Primary motor cortex excitability is modulated by tactile adaptation in primary somatosensory cortex

We used transcranial magnetic stimulation (TMS) to study sensorimotor integration in humans in the context of a tactile adaptation paradigm. When two identical successive stimuli activate the same neuronal population a decrease in the overall neural response is observed. This type of neurophysiological response is known as an adaptation effect. Thus, when two tactile events are repeated on exactly the same skin region those neurons that have a strictly somatotopic response should show less activity. Moreover, previous reports suggest that the neurophysiological response of the primary motor cortex (M1) can be inhibited when a single tactile stimulus is presented 20 - 100 ms before a TMS pulse. This inhibition is measured as a decrease in the amplitude of the motor evoked potentials (MEPs) recorded from a given muscle. This phenomenon has been named short-latency afferent inhibition (SAI). Given this, we reasoned that repeating tactile events on the same finger (e.g. the index) should produce more adaptation in the primary somatosensory cortex (S1) than presenting stimuli to the middle and then index finger, which should in turn result in weaker inhibition of M1. Here, we tested whether SAI is sensitive to tactile adaptation effects and if so, whether these effects vary as a function of the stimulated finger pairs.

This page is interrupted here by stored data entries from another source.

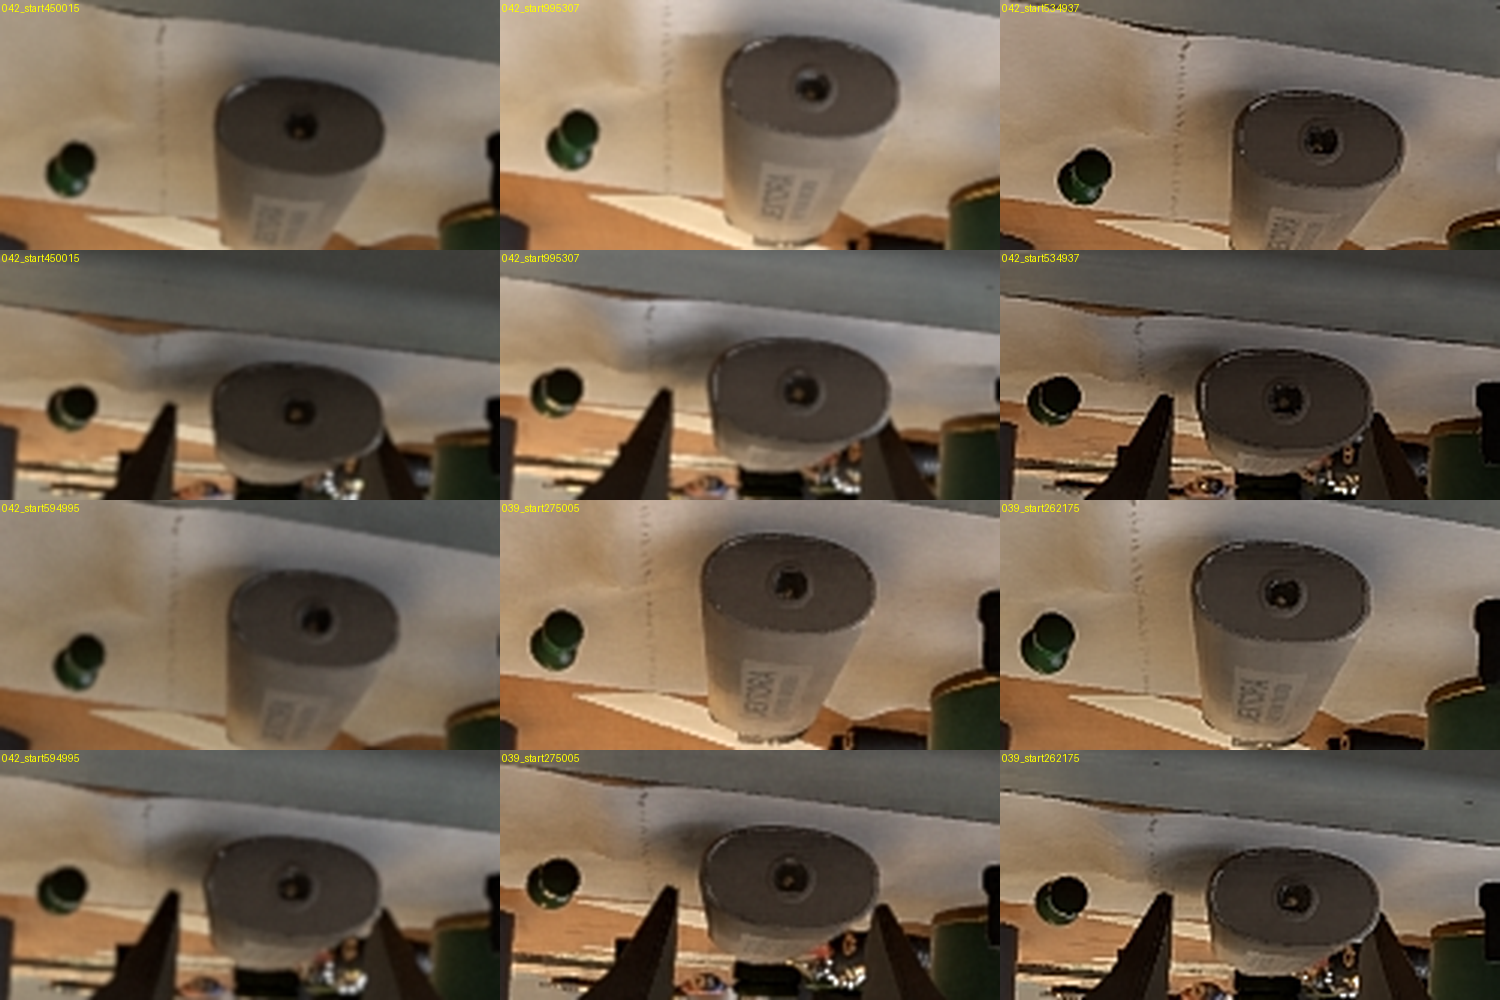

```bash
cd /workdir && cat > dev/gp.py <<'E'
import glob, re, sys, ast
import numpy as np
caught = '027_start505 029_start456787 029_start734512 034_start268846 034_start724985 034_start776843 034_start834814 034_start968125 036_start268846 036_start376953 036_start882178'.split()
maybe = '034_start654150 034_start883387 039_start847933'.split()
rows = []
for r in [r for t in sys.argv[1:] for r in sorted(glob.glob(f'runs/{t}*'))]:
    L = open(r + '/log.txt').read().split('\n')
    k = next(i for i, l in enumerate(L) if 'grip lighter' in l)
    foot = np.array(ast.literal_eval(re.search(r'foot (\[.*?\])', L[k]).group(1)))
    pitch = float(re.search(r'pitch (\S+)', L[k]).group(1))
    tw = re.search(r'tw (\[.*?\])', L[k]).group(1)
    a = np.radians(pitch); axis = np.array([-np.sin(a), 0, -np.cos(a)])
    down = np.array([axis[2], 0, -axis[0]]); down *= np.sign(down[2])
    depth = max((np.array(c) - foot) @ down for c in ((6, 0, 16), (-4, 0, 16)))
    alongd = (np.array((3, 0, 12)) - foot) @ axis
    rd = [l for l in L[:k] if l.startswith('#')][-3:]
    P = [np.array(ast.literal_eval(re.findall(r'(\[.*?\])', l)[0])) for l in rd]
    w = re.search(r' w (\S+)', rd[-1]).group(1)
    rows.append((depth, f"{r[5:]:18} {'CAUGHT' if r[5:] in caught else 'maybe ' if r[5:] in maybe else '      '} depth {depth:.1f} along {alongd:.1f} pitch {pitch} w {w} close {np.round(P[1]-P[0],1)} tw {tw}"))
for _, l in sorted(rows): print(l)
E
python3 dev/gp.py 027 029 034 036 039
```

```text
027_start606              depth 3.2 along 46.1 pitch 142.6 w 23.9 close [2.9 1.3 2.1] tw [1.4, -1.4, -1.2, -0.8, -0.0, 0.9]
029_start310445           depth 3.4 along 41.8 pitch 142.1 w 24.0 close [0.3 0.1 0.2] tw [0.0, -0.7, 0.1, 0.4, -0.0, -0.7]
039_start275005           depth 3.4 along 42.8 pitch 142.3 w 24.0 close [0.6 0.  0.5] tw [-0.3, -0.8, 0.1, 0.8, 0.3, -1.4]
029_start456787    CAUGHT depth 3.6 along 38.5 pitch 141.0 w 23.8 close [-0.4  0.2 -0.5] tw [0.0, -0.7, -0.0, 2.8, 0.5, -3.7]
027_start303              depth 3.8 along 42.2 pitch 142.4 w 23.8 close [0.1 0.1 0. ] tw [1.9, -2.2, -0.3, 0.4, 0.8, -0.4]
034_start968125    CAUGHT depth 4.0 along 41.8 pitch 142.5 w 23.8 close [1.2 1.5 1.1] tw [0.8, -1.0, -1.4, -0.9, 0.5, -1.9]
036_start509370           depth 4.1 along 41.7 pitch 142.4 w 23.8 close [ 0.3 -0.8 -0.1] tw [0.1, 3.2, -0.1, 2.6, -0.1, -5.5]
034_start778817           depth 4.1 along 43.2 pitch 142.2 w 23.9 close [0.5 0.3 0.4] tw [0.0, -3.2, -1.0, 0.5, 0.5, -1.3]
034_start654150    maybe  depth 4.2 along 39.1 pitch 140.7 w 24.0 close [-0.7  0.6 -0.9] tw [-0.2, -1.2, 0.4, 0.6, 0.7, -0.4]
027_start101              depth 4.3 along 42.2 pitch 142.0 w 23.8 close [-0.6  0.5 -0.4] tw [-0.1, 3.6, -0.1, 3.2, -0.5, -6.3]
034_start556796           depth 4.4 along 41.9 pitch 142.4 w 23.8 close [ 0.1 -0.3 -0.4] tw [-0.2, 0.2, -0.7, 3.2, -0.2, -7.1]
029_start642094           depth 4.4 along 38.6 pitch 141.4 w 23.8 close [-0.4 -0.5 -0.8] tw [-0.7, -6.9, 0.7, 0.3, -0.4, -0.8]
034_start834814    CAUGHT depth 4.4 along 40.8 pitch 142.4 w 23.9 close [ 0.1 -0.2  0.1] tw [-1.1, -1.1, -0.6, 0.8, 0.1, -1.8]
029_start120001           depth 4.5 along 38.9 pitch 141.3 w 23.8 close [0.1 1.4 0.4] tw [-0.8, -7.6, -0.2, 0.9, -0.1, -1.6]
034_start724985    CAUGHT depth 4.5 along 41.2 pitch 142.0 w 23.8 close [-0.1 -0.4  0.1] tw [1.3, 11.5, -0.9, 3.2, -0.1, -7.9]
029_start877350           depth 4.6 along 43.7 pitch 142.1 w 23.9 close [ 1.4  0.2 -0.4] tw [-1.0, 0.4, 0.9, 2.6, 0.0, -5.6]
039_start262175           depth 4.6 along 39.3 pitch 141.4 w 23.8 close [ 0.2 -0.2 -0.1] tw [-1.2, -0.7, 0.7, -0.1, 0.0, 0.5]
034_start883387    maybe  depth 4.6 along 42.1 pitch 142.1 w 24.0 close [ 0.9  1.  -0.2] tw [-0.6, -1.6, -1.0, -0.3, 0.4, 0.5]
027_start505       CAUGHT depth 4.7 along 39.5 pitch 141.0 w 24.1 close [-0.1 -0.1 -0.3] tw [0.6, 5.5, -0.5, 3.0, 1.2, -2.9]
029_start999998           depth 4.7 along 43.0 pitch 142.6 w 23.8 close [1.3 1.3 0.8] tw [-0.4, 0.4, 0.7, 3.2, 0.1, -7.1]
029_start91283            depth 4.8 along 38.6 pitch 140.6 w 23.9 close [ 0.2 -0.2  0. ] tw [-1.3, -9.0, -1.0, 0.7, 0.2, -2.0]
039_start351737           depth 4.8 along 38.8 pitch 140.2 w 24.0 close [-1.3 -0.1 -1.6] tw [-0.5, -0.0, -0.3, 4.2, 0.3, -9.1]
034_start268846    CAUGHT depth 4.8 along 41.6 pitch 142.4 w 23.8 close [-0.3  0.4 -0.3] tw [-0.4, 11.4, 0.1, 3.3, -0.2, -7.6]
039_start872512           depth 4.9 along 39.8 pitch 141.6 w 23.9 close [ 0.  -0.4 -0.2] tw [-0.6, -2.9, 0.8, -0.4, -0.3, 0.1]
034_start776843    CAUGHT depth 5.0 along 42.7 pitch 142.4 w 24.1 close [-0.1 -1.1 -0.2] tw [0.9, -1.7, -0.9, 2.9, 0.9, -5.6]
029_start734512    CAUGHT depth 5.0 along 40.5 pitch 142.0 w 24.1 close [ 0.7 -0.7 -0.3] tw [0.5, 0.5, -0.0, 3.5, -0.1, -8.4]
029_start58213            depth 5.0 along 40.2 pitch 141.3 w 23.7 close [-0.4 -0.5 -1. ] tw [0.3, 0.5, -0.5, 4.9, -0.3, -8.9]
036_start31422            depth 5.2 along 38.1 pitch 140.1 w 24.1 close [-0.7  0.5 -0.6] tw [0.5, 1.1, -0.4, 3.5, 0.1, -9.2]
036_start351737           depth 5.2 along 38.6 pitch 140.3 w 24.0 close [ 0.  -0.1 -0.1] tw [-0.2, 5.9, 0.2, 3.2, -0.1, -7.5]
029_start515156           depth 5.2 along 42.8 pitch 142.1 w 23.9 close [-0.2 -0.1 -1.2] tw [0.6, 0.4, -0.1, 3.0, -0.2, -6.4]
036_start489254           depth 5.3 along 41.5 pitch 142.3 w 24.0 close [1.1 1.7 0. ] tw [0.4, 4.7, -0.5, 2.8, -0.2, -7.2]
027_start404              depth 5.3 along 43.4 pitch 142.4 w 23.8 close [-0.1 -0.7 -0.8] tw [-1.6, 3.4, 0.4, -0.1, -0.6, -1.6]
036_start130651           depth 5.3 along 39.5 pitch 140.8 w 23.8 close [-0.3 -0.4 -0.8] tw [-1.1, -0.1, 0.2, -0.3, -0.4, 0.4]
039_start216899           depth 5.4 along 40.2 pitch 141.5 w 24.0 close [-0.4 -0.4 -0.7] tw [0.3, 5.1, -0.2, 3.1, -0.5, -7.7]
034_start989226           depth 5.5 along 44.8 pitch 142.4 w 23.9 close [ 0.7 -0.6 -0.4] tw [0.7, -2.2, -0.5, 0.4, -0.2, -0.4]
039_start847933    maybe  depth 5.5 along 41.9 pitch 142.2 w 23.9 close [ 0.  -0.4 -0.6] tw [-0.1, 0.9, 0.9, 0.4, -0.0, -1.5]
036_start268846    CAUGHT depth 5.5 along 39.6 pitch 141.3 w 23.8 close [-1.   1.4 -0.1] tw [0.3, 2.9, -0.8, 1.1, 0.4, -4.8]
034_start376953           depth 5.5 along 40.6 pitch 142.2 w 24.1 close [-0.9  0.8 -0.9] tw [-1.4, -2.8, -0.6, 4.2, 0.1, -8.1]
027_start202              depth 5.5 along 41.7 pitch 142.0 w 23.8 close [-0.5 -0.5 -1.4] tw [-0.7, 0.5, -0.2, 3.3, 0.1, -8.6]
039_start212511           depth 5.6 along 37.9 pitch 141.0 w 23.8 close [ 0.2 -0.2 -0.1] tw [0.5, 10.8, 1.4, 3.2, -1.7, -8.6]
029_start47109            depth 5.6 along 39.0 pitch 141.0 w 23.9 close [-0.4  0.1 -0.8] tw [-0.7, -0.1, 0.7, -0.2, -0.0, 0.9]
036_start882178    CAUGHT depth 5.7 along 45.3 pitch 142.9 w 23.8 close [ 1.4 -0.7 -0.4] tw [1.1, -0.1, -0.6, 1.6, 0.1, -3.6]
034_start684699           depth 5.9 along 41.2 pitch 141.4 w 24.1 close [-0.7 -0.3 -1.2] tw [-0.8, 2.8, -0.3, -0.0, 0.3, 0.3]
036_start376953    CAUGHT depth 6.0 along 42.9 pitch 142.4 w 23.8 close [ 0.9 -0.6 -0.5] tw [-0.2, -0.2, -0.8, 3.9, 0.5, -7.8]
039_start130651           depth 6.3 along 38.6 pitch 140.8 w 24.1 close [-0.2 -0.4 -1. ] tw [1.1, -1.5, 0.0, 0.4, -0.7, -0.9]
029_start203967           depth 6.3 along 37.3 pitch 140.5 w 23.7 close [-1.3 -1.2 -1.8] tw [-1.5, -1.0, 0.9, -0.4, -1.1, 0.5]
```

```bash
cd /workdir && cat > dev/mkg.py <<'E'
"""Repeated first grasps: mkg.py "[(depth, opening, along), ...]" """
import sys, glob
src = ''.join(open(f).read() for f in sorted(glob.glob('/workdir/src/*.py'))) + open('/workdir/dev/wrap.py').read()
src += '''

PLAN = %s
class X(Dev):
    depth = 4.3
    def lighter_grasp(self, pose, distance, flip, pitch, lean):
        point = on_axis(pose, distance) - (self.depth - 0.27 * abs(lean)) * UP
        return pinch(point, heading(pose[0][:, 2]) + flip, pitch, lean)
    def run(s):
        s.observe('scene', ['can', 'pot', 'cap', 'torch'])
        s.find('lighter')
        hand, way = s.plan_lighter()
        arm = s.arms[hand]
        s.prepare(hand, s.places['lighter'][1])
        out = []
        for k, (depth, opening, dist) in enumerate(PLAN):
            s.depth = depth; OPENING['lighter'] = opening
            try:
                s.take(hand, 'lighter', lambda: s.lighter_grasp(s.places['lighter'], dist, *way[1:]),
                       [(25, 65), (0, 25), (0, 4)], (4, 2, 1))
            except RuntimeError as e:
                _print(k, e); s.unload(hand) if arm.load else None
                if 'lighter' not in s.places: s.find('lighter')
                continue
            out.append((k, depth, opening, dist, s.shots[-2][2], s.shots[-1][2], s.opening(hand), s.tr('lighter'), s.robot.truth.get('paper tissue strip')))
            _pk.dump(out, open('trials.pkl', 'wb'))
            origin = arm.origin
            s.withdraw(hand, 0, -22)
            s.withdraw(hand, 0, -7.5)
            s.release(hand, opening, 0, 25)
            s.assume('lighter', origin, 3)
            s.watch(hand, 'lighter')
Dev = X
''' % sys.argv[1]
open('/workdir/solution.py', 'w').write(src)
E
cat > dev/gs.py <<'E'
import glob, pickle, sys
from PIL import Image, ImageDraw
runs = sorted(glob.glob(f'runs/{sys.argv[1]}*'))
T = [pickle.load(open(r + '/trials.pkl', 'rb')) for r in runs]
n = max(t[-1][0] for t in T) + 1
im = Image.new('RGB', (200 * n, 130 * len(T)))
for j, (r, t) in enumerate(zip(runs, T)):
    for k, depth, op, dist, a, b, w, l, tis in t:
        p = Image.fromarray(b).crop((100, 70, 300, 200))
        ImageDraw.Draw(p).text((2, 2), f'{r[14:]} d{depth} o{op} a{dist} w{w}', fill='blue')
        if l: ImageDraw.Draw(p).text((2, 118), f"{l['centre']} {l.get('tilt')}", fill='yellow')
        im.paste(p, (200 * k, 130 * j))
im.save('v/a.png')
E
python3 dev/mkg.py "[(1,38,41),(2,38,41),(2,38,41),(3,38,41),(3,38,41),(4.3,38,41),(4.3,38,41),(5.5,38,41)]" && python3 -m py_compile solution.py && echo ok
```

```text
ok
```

We presented two consecutive electrocutaneous stimuli on homologous (i.e., left index finger stimulated twice) and non-homologous fingers (i.e., left middle and left index fingers) with fixed inter-stimulus intervals. Our results show a smaller reduction in the amplitude of MEPs recorded from the first dorsal interrosseus of the hand that received the tactile stimuli when stimuli were delivered to the same finger than to two different fingers. We interpret the presence of less SAI during same-finger than different-finger tactile stimulation as evidence that the excitability of the primary motor cortex can be differentially modulated by tactile adaptation effects that occur primarily within S1.